Este martes, un ex alto cargo de la Administración pública, Simon McDonald, envió una carta al parlamento, indicando que Downing Street "ha mentido", ya que Pincher había sido denunciado en 2019 y ya entonces se habían confirmado los abusos del diputado, lo que el Gobierno sabía perfectamente. La respuesta del portavoz gubernamental, Michael Ellis, fue alegar que "Johnson no se acordó de aquello" al darle un nuevo puesto de responsabilidad, e insistir en que el Gobierno tiene "los más altos estándares en la vida pública", ante las carcajadas de la Cámara de los Comunes y, posteriormente, de los Lores. Hasta la propia bancada conservadora se reía públicamente de las explicaciones de su Gobierno, en una imagen sin precedentes.

A lo largo de la tarde, las escenas de furia entre los 'tories' se han ido multiplicando.

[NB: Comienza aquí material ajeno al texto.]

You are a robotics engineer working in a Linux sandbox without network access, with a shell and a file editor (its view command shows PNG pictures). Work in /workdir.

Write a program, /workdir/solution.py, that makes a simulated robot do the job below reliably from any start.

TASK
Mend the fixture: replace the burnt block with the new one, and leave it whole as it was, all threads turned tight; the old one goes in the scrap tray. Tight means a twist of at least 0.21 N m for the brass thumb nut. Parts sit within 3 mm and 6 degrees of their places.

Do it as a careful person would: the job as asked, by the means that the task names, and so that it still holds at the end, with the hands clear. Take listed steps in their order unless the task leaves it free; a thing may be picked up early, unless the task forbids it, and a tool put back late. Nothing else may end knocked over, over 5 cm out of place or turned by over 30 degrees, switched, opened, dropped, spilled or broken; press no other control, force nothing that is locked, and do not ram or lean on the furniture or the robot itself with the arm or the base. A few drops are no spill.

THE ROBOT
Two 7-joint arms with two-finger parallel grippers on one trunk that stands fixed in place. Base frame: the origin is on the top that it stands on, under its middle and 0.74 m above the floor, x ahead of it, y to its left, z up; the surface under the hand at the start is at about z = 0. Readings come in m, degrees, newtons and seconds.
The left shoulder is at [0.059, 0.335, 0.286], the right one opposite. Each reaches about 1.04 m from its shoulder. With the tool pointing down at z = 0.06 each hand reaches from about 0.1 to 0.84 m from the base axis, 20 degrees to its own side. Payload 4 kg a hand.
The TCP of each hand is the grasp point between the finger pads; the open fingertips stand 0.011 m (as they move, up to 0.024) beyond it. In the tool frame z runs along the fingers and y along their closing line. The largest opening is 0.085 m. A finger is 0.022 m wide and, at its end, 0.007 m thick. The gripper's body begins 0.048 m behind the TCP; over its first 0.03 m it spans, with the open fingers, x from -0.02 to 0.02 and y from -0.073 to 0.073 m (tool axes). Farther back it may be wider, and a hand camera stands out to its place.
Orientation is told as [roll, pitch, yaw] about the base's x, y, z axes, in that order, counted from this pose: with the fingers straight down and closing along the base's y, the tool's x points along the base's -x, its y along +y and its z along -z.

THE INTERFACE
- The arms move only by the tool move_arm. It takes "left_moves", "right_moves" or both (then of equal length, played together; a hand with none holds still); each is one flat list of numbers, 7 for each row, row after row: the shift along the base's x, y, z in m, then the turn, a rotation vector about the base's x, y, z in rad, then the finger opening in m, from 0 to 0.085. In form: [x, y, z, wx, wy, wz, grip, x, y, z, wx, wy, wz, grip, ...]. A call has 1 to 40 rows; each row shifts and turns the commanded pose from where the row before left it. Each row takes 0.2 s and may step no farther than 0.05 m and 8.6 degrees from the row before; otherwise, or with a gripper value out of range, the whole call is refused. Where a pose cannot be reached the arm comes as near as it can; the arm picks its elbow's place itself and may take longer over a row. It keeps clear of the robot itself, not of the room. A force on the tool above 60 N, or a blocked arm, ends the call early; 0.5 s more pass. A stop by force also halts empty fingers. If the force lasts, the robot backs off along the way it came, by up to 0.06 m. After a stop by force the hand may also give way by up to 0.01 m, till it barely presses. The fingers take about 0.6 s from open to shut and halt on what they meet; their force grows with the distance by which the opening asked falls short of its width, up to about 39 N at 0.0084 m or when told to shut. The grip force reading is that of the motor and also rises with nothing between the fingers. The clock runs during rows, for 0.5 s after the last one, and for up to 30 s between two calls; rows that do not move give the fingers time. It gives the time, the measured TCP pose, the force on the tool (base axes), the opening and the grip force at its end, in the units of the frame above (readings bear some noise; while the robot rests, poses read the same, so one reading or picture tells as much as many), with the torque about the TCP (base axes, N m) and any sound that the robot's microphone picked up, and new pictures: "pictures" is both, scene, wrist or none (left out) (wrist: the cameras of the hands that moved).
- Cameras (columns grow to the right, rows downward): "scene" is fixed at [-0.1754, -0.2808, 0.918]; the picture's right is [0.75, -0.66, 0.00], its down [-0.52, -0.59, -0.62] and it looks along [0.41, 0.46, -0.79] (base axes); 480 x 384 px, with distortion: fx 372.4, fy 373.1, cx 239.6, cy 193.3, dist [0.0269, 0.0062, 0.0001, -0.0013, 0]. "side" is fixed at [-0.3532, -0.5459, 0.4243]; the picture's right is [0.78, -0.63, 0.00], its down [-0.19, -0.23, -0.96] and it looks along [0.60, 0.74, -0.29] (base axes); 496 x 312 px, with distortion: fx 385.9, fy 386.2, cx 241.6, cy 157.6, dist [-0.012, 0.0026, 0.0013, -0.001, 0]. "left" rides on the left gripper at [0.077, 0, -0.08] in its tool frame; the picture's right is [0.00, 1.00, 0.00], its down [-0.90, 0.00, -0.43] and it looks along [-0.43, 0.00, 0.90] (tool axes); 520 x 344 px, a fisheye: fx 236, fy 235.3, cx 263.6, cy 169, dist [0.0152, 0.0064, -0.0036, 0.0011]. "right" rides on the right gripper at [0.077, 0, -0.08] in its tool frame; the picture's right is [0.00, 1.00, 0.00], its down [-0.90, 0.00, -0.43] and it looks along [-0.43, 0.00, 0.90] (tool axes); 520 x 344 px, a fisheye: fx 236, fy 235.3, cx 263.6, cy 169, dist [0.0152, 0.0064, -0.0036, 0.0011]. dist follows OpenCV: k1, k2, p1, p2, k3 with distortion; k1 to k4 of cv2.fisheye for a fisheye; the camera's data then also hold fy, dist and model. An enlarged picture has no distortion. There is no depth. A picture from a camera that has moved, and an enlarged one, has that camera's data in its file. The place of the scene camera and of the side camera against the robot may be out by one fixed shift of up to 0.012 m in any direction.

El exsecretario de Estado de Educación Nick Gibbs dejó la puerta abierta a votar a favor de una moción de censura de la oposición contra Johnson si este no dimitía, y aumentaban las peticiones de un cambio en las reglas del Partido Conservador para poder votar de nuevo el cese de Johnson como líder del partido.

Dimisiones por 'consciencia'

Sobre las 19.00, hora peninsular española, Johnson salió a pedir perdón, confirmando que sabía de los antecedentes de Pincher antes de nombrarle y que había mentido hasta entonces. "Visto con perspectiva, debía haber sabido que no iba a cambiar y no debería haberle nombrado" como vicejefe de disciplina parlamentaria. Pero, mientras eso ocurría, dos de los pesos pesados de su Gobierno decidieron dar el golpe de gracia al 'premier' con sendas dimisiones que parecen insoportables.

En su carta de dimisión, Sunak reconoce que "dimitir como ministro de Finanzas mientras el mundo sufre las consecuencias económicas de la pandemia, la guerra en Ucrania y otros retos no es una dimisión fácil", pero "el público espera que el trabajo gubernamental debe ser realizado con propiedad, competencia y seriedad. Puede que este sea mi último cargo ministerial, pero creo que esos estándares merecen ser mantenidos". Y termina con una apelación a "decir la verdad" a la gente.

En un tono similar, Javid asegura que su "consciencia" no le permite seguir en este Gobierno. "Puede que [el Partido Conservador] no haya sido siempre popular, pero hemos sido competentes y hemos actuado en el interés nacional. Ahora mismo, no somos ninguna de esas cosas".

Por el momento, Johnson no parece tener la intención de dimitir, y aliados suyos, como el viceprimer ministro, Dominic Raab, la de Cultura, Nadine Dorries, o el del Brexit, Jacob Rees-Mogg, están insistiendo en que no van a dimitir, y que tampoco esperan que el 'premier' lo haga. Y el 'premier' ha intentado tapar el fuego poniendo a dos 'leales' en las carteras vacantes: el que hasta ahora era su jefe de Gabinete, Steve Barclay, irá a Sanidad, y el de Educación, Nadhim Zahawi, pasa a Finanzas.

Pero la tensión dentro del Partido Tory parece ya insostenible, y la lista de peticiones de dimisión por parte de diputados rasos se están multiplicando. La gran duda es si podrá sobrevivir a este escándalo, o si ya se le han acabado los comodines y el país se dirige a un nuevo primer ministro. Por el momento, todas las miradas están puestas en el Comité 1922, el que fija las normas para elegir al líder del partido. Las reglas actuales indican que no se puede votar de nuevo una moción de censura interna hasta que pase un año. Si ese mismo comité indica que va a cambiar esas normas para permitir una 'segunda vuelta' sobre Johnson, sus días estarán contados.